We must clear out our spaces to clear out our minds. So we begin with the tough stuff. Our stuff. These are the boys' rooms at the beginning of the week:
"In order to seek one's own direction,
one must simplify the mechanics of ordinary, everyday life."
Plato (Classical Greek philosopher)
Here we have two boys sharing one room. This has been a tough one. Overall, they try their best to keep it neat, but with too much stuff, there is only so much they can do.
|This is Luigi's room. More space has equaled more clutter!|
Way too much stuff! Mouse paraphernalia from the mouse that passed away months ago. These boys need some attention.
Decluttering is often one step forward, two steps back and this was no exception. Luigi's room was first. 3 bags: throw away, paper recycling, and give away. The boys have been watching Hoarders with me and they have taken the messages to heart as well. There were no tears and lots of big decisions were made. I didn't push on anything. I left each decision up to them.
After many hours, we got here.
The room is now clean. A bonus: his closet is almost empty. The closet is a funny thing It connects the boys' rooms and is quite long. It has 3 bars and lots of storage space. We still have lots of room to hang clothes, but one big section of it is empty. I was getting the vacuum to vacuum out in there and Luigi said, "Are you putting the vacuum in there?" What a brilliant comment! We don't have a utility closet and are constantly trying to figure out where mops and vacuum go. Now they have a home!
Deep breath, good night's sleep, and off to the big boys' room.
Same deal, 3 bags. This one was harder. There is more furniture and Luigi wanted to help, so there were 4 people in there. I was torn about letting Luigi in, but I told him he could stay as long as there was no judgement towards his brothers. He did well overall. Since his room was now clean, he was feeling quite pious.
This was the pile we pulled out of the boys' closet. We sorted through all of it and put 1/2 back.
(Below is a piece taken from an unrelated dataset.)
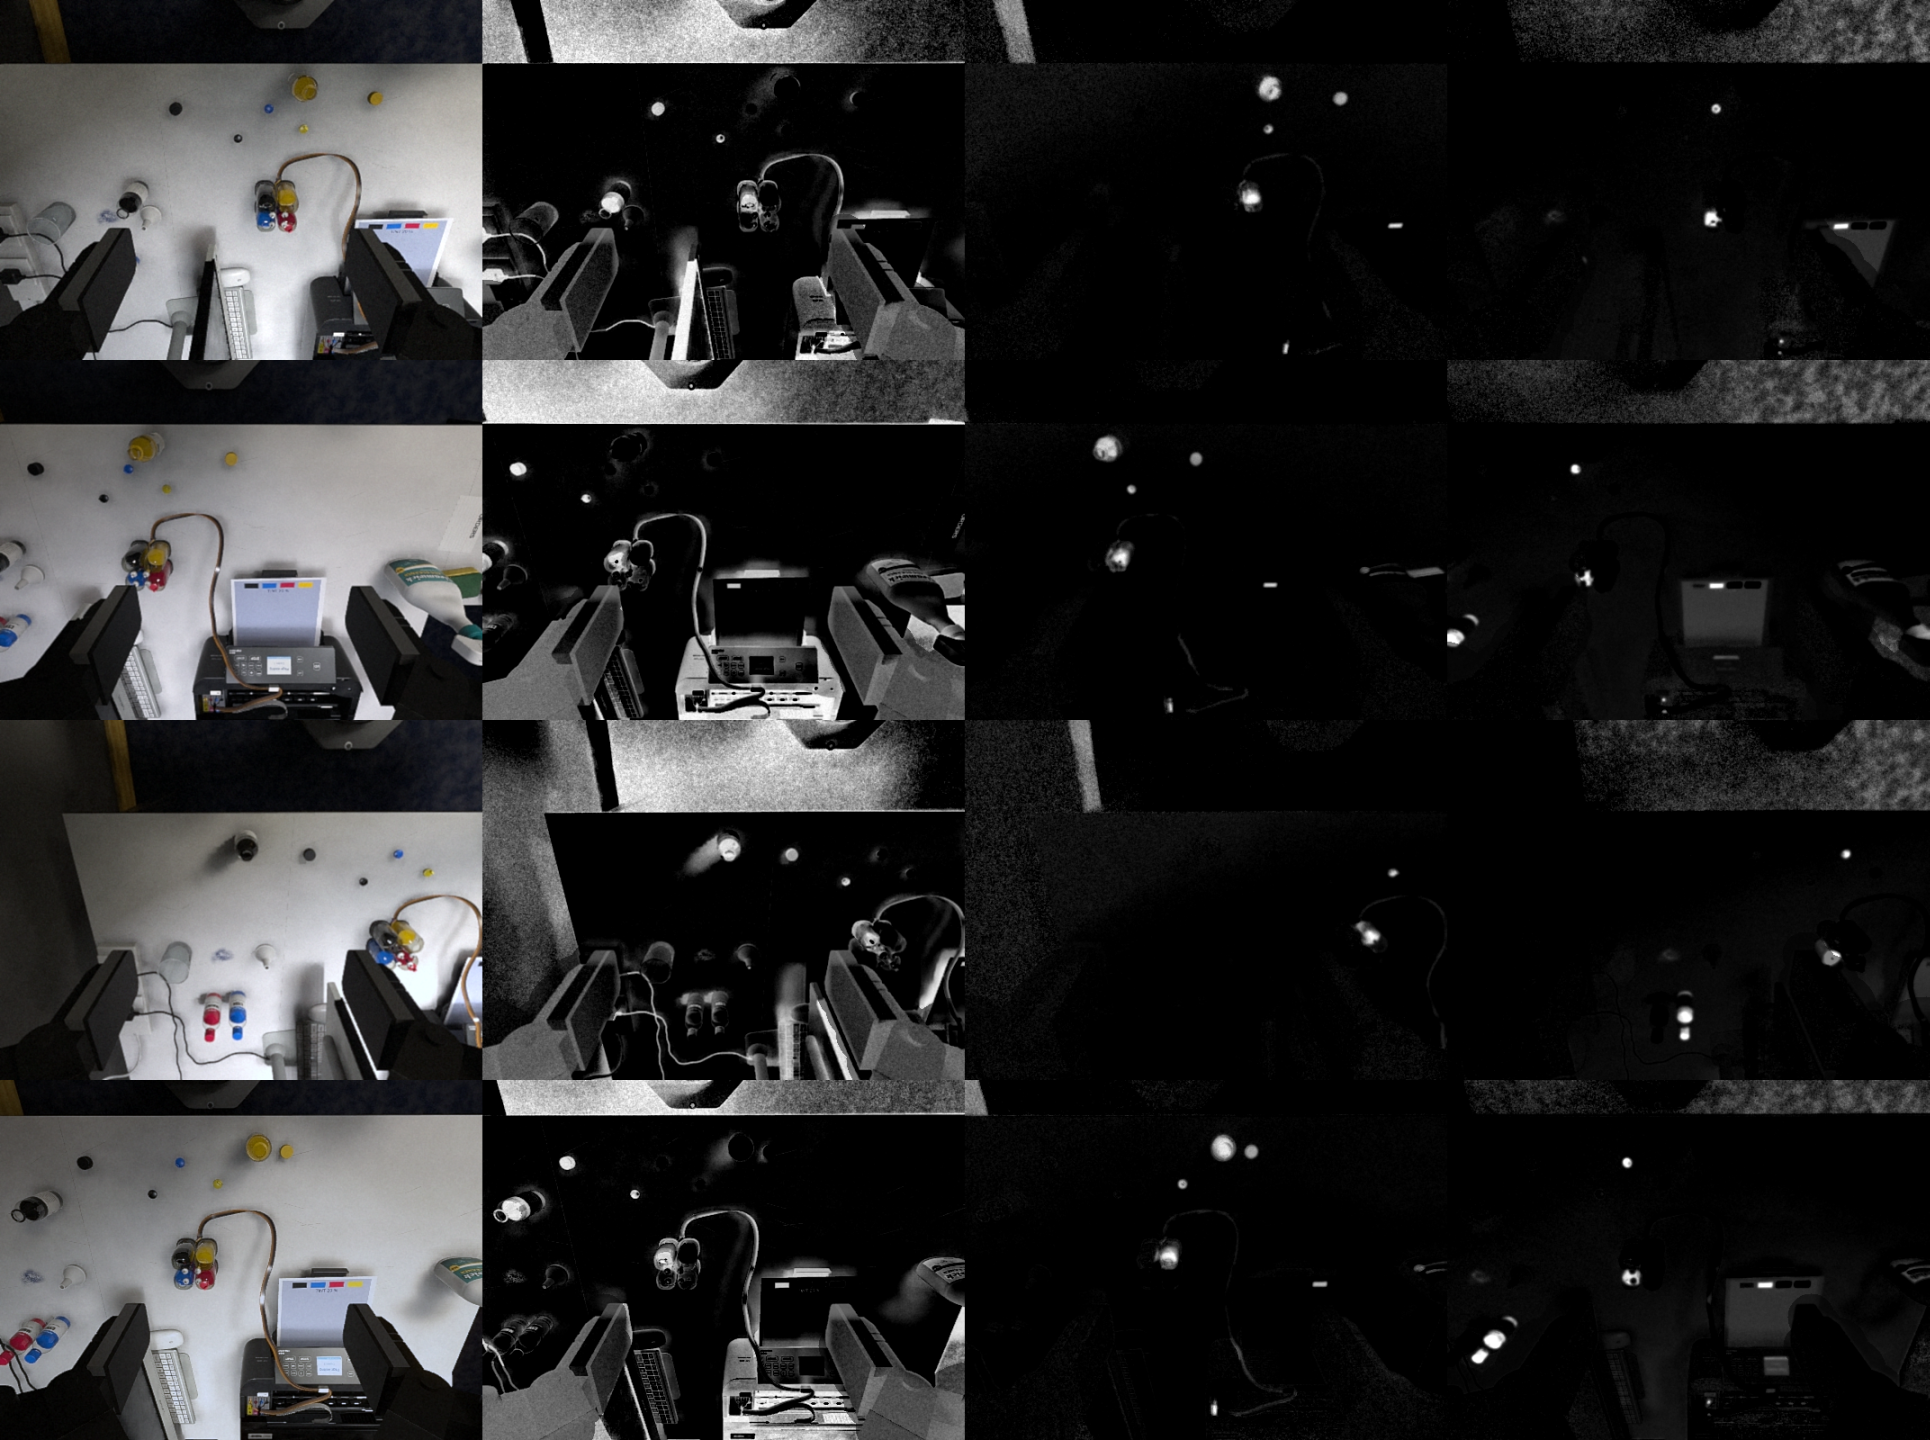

|This is their newly organized closet|
|Ah, and their beds. Magnus' bedspread is falling apart. We will be using some of the yard sale proceeds to purchase a new one.|
|Floor vacuumed, posters up, clean sheets, beds made|
|Even the action figures can stand upright now.|
So far our yard sale has netted $200 and we are much much lighter. We are hanging on to a few items to craigslist or ebay (like the 40 lbs of Knex we have!) but the rest will go to the Goodwill truck today and we hope to have hopped off the binge and purge roller coaster for good.
Spending this week.
The Dude had a Jack in the Box combo ($6) and a lunch at work ($5). However, he was also able to bring home banquet leftovers last night, so we all had a delicious steak dinner, with stuffed mushrooms for free.